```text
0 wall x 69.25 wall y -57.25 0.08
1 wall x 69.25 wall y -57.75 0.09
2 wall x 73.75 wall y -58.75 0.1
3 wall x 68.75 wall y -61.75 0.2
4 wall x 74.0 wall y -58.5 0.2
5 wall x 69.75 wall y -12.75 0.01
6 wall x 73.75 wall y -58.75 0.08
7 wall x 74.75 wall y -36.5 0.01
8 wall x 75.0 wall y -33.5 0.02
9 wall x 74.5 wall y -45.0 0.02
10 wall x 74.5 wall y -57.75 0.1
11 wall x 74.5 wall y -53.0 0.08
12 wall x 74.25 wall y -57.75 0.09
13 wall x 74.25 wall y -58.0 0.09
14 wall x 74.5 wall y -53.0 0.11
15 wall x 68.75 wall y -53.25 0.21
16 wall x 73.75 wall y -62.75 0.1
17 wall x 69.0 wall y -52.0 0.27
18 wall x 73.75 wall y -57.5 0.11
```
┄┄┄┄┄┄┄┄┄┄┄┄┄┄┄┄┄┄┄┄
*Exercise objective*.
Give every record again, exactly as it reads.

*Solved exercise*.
```text
0 wall x 69.25 wall y -57.25 0.08
1 wall x 69.25 wall y -57.75 0.09
2 wall x 73.75 wall y -58.75 0.1
3 wall x 68.75 wall y -61.75 0.2
4 wall x 74.0 wall y -58.5 0.2
5 wall x 69.75 wall y -12.75 0.01
6 wall x 73.75 wall y -58.75 0.08
7 wall x 74.75 wall y -36.5 0.01
8 wall x 75.0 wall y -33.5 0.02
9 wall x 74.5 wall y -45.0 0.02
10 wall x 74.5 wall y -57.75 0.1
11 wall x 74.5 wall y -53.0 0.08
12 wall x 74.25 wall y -57.75 0.09
13 wall x 74.25 wall y -58.0 0.09
14 wall x 74.5 wall y -53.0 0.11
15 wall x 68.75 wall y -53.25 0.21
16 wall x 73.75 wall y -62.75 0.1
17 wall x 69.0 wall y -52.0 0.27
18 wall x 73.75 wall y -57.5 0.11
```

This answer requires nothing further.